1592年(28歳)から劇作家として脚本などを書き始め、48歳で引退するまでの約20年間に、四大悲劇「ハムレット」、「マクベス」、「オセロ」、「リア王」をはじめ、「ロミオとジュリエット」、「ヴェニスの商人」、「夏の夜の夢」、「ジュリアス・シーザー」など多くの傑作を残した。
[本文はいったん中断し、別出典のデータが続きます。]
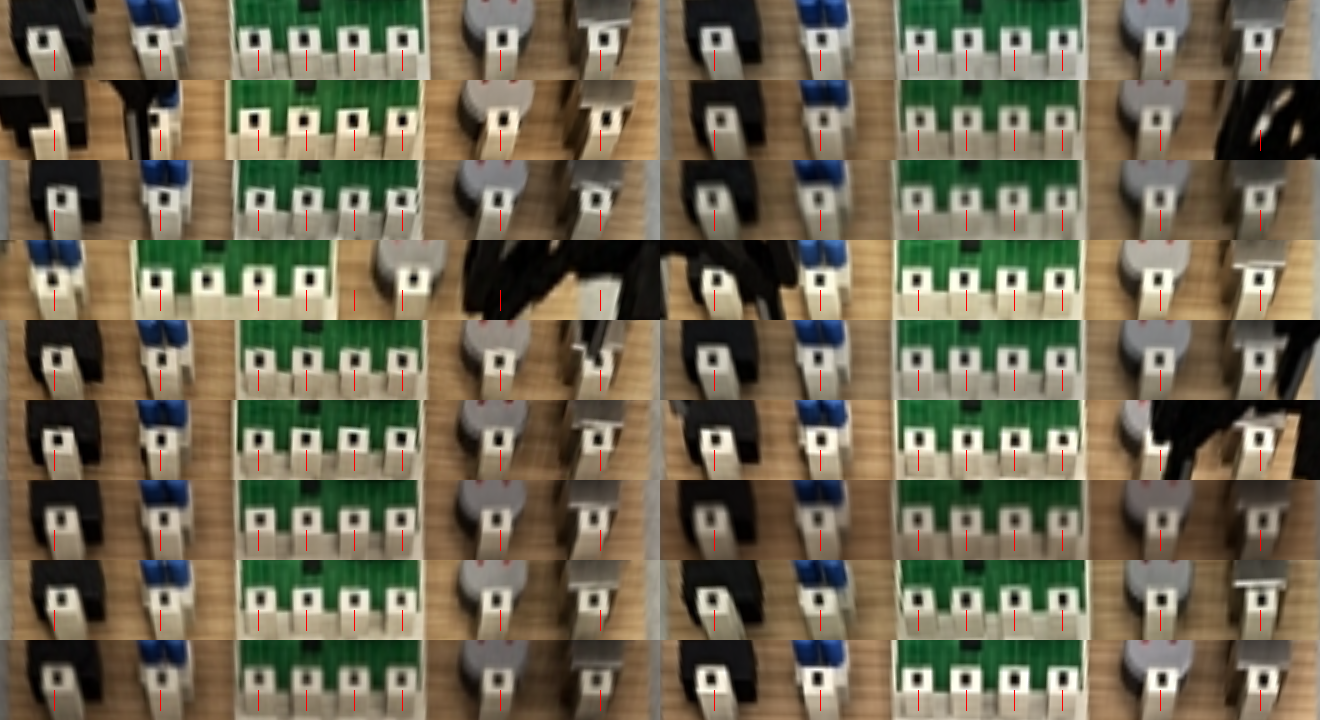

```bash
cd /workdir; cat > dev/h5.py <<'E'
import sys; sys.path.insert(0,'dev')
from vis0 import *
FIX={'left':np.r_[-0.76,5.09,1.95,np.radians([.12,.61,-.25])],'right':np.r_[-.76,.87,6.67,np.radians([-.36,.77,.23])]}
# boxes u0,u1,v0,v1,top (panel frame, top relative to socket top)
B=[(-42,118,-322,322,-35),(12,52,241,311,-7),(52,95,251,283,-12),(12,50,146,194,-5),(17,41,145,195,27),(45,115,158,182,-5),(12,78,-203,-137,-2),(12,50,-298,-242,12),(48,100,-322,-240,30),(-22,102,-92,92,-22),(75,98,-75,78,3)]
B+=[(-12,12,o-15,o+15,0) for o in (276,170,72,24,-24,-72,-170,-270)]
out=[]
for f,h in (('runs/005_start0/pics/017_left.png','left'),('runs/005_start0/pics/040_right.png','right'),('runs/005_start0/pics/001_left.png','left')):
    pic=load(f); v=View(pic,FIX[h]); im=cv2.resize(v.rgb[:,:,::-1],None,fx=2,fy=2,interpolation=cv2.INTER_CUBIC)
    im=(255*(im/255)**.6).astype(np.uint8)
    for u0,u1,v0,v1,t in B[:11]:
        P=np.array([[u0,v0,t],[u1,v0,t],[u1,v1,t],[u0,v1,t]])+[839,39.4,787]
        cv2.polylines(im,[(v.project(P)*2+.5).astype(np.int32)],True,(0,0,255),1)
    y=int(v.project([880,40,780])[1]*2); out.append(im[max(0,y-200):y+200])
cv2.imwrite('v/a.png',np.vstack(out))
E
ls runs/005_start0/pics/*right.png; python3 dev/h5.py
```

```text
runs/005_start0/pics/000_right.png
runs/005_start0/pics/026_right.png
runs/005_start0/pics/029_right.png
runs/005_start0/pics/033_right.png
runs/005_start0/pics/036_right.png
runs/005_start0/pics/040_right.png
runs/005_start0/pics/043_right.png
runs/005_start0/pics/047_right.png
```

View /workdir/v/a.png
私も中学生のとき、「ヴェニスの商人」で端役を演じた記憶がある。

●シェイクスピアは作品といっしょに名言も多数残している。

・最悪と言っているうちは、まだ最悪ではない
・弱き者よ、汝の名は女なり
・老人とは、子どもを二つ合わせたようなものだ
・志は記憶の奴隷にすぎない。勢いよく誕生するが、成長しにくい
・生きるべきか、死すべきか、それが問題だ
・誰の言葉にも耳をかせ。口は誰のためにも開くな。
・金を貸すと、金も友達もなくしてしまう。金を借りると、倹約の心が鈍ってしまう。
・ブルータス、お前もか!
・俺のものはお前のもの、お前のものは俺のもの
・男は結婚式の日には泣こう
・最上の男よりも悪い夫はほかにいない
・おお、ロミオ! なぜあなたはロミオなの?
・美しい妻を持っていることは地獄だ

●そんな大作家・シェークスピアも若いころはロンドンで役者をしな
がら劇場経営にも乗り出し失敗している。

得手でないことはやらないほうがよい。
それはマイケルジョーダンがプロ野球選手になったときのように、一気に平凡なプレイヤーになりさがってしまうからだ。その光景を見たファンは目を覆う。

●先ごろ日本ペンクラブの会長に就任した浅田次郎氏。
氏は若い頃、実にたくさんの職業を経験したという。自衛隊を辞めてから40種類の仕事をしたという伝説もあるが、ご本人は「それはいかにも多すぎる」と否定している。

ただ、「くすぶり」であったことは認めている。

●「くすぶり」とは貧乏神や疫病神のようなもので、彼が入った喫茶店では客がサーッと引いていく。
入社した会社はつぶれ、作家になってからも氏の連載執筆が決まった雑誌が休刊になるということが10回は続いたらしい。

要するにそういう存在のことを「くすぶり」という。

●そんな浅田氏が事業に失敗し、29歳のときにつくった借金は1億円。
「もしこの金額が1,000万円なら首をつっていたでしょうね」と浅田。

1億という金額があまりに途方もないものだっただけに実感がともなわず、平気で生きていられたという。

●そんな浅田氏が作家として日本を代表する存在になられたのだから、得手の力は絶大だ。

浅田と同じ作家仲間には、さらに変わった人がいる。

事業の借金を2億数千万円抱え、それを返すために小説家になる決意をした山本一力氏である。
氏の場合は、どうしたら借金を返せるかあらゆる方策を考えつくした最後の一手が「小説だ!これでいくしかない」と思ったそうだ。

●それが「オール讀物新人賞」の受賞につながり、さらには5年後の『あかね空』(平成14年直木賞受賞作)に結実し、借金を返済されたのだ。

そのころ、氏の本が出るたびに印税は直接債権者にいくようにしていたそうで、一度でも自分の口座を通ると惜しくなるからだった。

●「強味に集中しなさい」とドラッカーさんに言われなくても、我々は不得手なことでは成功しないように出来ているのだ。

あなたに小説を書けと薦めるのではないが、経営も考え方は同じである。うまくいかなければ素直になって別の新しい一手を考案しよう。